For Melanie, a junior, all the uncertainty about the future adds up to a determination to take responsibility for her own goals. She already knows exactly what she wants to do after high school: major in chemistry and help develop alternative fuels to reduce the dependence on gasoline.
She said she doesn't see that same focus in others her age. While she's not sure what caused the difference between them and her, what she does know is that the gap between students who want to learn and students who don't has a tangible effect in the classroom.
"I feel like sometimes (teachers) give less work or work of less difficulty to just kind of make sure everyone does it," she said. "People who don't care as much about school may feel more inclined to do it because it's easy. Well, then that means that people who do want to work and people who like school and people who want to learn new information don't feel pushed hard enough."
Janine argued that high school students today don't have the best teachers anymore.
"You have your older teachers retiring, so that would be your strict education," she said. "The problem with the younger generation is the lack of education."

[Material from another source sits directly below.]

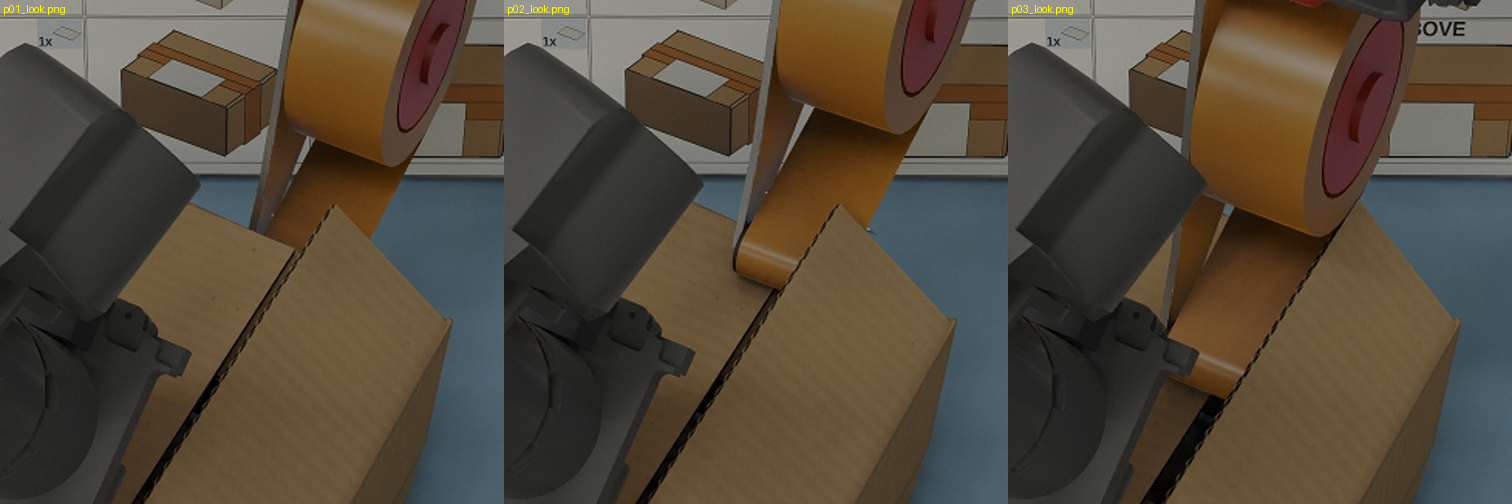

Ryan again peppered the conversation with pragmatism.
"For me, it means I just leave class and go home and study on my own," he said.
Melanie says that it all depends on them, the students.
"I think it varies from person to person," she said. "I know people who really just don't care, who want to go through life and just get by and have fun. But some of us want to make a difference. I think it might have to do with how you grow up because my parents have always pushed stuff on me. You need to do something rewarding with your life and just not try to go through it with settling for not being the best you can be."
That's an endgame most students seemed to share, though what that means and how they'll each get there remains to be seen.